A succession plan should be structured, aligned with company priorities, and take into account the company culture. It is just as important to a company’s success as identifying its critical physical assets and building maintenance programs. Typical succession planning steps are:
- Identify the critical technical and operational roles
- Map key competencies (i.e., knowledge, skills, work experience) to these roles
- Assess retirement and turnover risks
- Review internal talent pipelines. If they do not exist, start to develop them
- Review individuals’ capabilities against the identified competencies.
- Develop a specific plan to address gaps (for example: focused training, competency criteria for internal people transfers, potential external hires to fill gaps, etc.)

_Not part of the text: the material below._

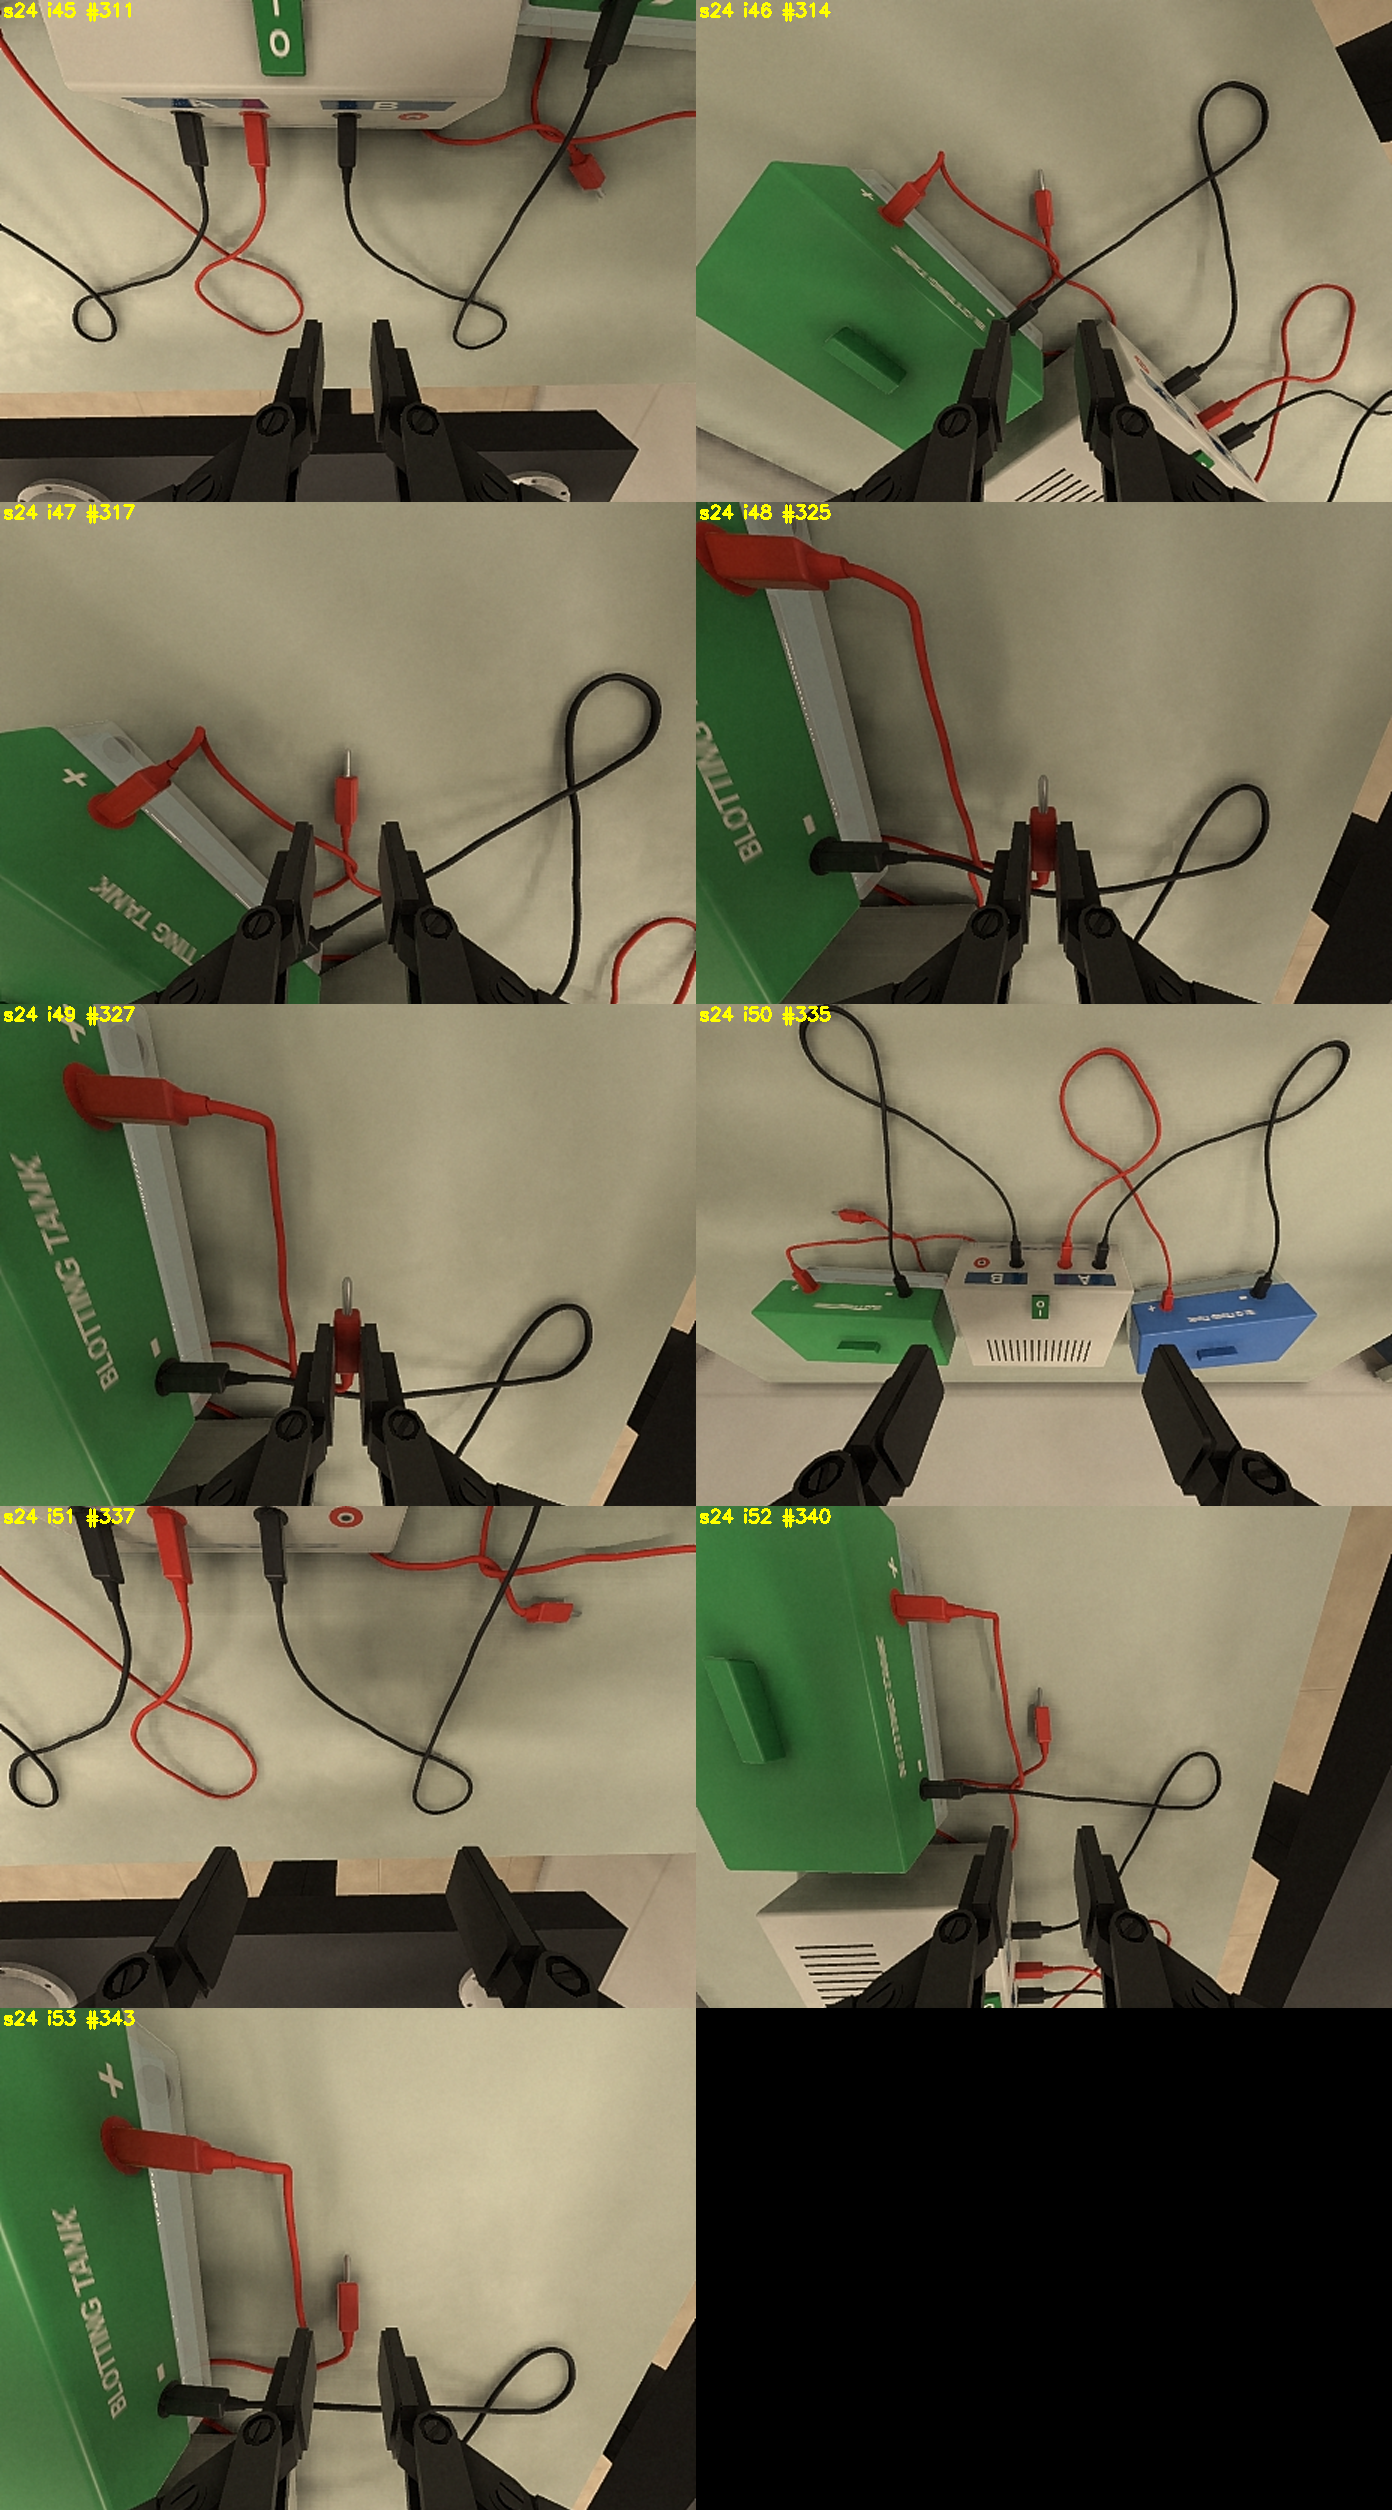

- Establish cross-training for employees
- Create and implement mentoring expectations for senior employees, particularly where retirements are foreseen in the short term
- Continued monitoring of workforce capabilities against the necessary competencies and addressing gaps as required
Ideally, succession planning should become part of the company’s reliability culture. Over my career, managing reliability teams, I was often asked about the number of early-career reliability specialists who worked in my department for a few years before moving on to other roles in the company. The adage ‘what if we train them and they leave?’ has a corollary ‘what if we don’t and they stay?’.
I see these career moves as an opportunity for more people to understand the value the reliability team brings to the company, to influence problem-solving approaches across operations, and to promote continuous improvement. It is far better to have someone who understands reliability move to other roles in the company than to have them leave for external job opportunities.
It is far better to have someone who understands reliability move into other roles than to lose them to an external opportunity.
Several people returned to my team after gaining additional experience in other roles within the company, bringing greater depth and understanding to their future reliability roles.
Reliability Depends on People
As quickly and as exciting as it can be to see technology improvements integrated into our workplaces, it is still important to remember that reliable equipment and desired operational performance are outcomes of the decisions made by people. If organizations fail to plan for workforce transitions, they are taking on substantial risk without implementing mitigation activities.
Succession planning is not a one-and-done exercise. It should be considered a core component of business continuity, resilience, and operational risk mitigation. Succession planning is essential to a long-term approach to managing the knowledge, talent, and competencies that support the reliable outcomes we expect from our physical assets.